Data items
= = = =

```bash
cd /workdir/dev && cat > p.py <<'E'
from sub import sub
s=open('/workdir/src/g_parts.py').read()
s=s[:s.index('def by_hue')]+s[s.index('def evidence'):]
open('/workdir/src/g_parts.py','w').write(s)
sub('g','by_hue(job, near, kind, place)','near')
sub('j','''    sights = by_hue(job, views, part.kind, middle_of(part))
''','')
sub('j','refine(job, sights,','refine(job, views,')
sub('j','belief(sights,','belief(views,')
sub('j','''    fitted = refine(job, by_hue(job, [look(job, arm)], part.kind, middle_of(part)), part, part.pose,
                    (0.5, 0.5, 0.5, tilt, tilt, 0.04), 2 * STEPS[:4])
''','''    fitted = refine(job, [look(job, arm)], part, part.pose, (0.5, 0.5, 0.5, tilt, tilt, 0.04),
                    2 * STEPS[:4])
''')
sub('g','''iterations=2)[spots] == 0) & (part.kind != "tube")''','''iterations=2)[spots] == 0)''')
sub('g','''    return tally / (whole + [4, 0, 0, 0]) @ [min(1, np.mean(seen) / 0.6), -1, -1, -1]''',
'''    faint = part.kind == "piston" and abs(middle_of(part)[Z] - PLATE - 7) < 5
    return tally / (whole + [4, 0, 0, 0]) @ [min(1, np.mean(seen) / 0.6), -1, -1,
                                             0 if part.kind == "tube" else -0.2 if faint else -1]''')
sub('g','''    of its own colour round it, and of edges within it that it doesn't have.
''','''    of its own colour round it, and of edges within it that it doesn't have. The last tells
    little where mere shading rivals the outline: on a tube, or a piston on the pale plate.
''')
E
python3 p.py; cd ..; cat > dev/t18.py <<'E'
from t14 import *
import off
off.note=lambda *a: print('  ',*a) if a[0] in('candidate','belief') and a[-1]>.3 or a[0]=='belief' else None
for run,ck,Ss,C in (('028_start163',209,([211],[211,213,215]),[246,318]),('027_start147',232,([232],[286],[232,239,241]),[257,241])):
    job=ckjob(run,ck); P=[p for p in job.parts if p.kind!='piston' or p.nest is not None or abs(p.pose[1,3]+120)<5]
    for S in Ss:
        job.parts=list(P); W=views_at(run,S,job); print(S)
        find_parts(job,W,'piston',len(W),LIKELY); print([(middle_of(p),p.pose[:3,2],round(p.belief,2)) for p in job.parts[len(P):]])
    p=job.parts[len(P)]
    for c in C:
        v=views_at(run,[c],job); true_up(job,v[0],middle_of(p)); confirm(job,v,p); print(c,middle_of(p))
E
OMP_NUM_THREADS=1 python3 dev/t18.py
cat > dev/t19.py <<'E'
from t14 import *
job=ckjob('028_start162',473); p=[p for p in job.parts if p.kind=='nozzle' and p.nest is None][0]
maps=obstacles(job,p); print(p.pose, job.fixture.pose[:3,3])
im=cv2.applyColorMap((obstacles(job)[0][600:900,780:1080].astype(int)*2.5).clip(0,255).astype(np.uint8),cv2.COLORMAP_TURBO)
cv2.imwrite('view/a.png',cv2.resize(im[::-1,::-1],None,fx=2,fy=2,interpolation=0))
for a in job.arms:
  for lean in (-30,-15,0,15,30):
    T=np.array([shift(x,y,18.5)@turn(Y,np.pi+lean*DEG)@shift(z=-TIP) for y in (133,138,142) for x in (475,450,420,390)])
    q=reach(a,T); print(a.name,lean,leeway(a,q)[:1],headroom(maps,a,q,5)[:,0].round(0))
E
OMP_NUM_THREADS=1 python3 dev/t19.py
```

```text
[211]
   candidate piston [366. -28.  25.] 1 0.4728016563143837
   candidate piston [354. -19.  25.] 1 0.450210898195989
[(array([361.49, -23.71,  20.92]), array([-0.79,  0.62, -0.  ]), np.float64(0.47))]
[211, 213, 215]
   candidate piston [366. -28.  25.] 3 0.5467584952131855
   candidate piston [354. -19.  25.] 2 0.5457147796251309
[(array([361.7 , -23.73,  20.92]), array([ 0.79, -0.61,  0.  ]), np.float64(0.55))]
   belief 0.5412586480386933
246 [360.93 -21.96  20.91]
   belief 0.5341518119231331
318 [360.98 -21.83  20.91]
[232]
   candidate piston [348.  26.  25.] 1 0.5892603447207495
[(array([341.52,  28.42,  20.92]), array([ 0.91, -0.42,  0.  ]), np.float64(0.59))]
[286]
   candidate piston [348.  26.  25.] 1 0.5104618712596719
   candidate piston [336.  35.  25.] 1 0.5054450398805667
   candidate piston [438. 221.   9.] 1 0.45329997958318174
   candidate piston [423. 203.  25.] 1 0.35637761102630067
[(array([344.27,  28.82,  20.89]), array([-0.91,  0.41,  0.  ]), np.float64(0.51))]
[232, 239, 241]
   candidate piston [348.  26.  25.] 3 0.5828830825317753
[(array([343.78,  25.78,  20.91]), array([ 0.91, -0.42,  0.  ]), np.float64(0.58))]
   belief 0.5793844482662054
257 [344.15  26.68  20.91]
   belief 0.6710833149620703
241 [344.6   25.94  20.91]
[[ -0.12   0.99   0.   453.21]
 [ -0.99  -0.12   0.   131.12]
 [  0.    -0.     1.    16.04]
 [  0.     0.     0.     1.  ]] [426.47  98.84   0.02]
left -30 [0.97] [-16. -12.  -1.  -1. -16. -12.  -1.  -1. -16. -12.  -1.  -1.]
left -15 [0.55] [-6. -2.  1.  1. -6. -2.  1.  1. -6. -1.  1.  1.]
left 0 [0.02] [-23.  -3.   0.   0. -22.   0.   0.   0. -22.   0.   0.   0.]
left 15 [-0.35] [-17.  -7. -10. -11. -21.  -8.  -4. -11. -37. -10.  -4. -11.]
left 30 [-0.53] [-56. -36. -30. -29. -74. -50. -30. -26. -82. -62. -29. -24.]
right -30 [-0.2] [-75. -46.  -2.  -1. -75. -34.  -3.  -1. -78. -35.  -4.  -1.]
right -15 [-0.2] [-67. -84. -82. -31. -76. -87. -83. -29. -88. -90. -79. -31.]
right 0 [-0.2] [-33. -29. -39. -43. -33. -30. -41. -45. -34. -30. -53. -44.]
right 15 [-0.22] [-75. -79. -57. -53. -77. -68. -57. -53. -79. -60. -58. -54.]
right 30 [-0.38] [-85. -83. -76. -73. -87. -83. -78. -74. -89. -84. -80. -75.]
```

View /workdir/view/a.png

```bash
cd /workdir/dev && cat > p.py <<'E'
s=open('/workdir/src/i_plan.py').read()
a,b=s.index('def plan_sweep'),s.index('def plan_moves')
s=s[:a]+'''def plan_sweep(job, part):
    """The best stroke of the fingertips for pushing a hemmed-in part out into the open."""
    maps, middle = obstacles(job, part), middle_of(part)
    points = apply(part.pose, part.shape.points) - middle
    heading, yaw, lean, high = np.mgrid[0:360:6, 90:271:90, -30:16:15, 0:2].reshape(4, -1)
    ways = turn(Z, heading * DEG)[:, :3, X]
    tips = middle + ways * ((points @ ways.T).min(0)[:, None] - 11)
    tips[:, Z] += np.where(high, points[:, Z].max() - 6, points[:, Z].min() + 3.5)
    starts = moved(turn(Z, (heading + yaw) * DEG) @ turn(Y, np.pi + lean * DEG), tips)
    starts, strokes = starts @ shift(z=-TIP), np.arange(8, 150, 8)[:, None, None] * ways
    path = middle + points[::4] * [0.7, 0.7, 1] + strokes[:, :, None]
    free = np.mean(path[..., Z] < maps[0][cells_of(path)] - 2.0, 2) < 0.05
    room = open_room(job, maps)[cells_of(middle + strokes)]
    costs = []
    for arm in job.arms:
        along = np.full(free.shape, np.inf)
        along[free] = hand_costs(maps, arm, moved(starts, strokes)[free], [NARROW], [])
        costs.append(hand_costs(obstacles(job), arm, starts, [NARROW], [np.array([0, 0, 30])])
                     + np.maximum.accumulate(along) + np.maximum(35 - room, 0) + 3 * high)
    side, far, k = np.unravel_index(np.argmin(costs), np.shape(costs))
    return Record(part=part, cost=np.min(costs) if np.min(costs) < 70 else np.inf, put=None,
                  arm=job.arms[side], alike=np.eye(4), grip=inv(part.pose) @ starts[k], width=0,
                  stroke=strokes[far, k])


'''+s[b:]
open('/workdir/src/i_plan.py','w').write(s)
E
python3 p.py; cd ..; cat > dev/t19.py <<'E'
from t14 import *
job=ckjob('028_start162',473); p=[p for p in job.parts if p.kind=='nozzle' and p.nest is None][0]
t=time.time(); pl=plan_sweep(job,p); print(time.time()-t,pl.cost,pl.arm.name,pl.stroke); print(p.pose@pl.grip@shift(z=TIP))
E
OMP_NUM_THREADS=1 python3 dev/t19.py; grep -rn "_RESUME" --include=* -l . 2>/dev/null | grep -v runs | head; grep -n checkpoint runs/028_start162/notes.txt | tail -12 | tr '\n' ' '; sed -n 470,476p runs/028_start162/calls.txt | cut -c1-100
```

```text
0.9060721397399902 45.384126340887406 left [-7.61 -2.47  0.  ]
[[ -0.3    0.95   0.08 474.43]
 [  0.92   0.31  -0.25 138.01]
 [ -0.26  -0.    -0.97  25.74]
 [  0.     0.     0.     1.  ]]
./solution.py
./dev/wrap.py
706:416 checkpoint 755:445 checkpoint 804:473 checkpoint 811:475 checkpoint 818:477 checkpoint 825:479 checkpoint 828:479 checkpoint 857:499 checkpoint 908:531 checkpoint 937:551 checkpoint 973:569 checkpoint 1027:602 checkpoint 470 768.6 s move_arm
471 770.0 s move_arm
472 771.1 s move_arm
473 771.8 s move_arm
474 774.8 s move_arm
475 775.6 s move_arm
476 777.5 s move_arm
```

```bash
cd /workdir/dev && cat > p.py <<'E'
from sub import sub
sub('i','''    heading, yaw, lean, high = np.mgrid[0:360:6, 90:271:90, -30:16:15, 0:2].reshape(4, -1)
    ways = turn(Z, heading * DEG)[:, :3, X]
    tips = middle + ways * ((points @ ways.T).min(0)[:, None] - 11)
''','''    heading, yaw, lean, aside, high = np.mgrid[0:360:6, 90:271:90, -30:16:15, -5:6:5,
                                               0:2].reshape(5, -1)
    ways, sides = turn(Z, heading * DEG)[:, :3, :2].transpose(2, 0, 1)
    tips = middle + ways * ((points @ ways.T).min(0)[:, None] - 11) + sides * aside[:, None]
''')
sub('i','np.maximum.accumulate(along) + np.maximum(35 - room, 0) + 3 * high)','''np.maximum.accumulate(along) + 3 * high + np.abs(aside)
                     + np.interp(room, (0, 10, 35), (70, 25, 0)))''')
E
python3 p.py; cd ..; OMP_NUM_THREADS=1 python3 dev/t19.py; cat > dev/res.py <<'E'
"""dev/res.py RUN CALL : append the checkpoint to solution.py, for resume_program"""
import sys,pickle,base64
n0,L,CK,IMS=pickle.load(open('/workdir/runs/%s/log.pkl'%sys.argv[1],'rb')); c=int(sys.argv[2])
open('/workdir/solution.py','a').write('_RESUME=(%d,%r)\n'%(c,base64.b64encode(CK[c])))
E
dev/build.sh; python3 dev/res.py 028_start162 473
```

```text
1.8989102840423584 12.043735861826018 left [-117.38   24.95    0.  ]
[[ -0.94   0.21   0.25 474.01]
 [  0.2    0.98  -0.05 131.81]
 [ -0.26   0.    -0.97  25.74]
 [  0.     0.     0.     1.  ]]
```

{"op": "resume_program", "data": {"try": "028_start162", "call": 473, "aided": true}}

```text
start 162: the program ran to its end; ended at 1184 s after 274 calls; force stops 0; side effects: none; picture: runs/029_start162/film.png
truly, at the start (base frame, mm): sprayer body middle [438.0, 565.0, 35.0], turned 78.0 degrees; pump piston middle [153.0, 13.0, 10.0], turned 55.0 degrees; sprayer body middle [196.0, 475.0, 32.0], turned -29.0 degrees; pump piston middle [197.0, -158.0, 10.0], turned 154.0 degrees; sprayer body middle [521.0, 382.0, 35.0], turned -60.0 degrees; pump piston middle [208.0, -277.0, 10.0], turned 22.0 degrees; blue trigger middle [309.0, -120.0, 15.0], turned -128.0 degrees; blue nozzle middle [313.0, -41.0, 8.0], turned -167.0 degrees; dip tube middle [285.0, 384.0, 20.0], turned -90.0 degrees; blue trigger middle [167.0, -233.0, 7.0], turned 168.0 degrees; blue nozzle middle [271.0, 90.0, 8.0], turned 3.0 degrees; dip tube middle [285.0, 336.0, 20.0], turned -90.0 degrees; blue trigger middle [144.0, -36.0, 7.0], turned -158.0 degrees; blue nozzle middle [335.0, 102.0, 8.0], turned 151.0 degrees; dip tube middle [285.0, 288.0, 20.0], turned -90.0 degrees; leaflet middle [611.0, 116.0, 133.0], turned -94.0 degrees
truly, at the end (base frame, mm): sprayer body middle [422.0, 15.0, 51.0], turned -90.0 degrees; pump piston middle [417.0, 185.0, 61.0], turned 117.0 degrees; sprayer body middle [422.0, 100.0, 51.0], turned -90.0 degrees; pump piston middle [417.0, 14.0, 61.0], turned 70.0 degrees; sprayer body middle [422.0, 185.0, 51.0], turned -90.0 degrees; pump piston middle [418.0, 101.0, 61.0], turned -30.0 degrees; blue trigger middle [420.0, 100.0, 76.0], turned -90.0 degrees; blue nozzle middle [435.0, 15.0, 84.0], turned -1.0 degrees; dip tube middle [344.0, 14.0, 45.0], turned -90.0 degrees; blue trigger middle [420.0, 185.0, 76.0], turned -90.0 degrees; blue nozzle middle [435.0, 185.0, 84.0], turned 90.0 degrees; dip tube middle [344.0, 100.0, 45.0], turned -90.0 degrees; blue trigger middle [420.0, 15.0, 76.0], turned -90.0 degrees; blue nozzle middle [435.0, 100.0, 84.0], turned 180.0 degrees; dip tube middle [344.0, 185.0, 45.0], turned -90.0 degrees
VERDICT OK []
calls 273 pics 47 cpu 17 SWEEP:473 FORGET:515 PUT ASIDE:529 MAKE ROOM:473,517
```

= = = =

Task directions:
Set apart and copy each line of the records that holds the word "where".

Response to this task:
    little where mere shading rivals the outline: on a tube, or a piston on the pale plate.
    tips[:, Z] += np.where(high, points[:, Z].max() - 6, points[:, Z].min() + 3.5)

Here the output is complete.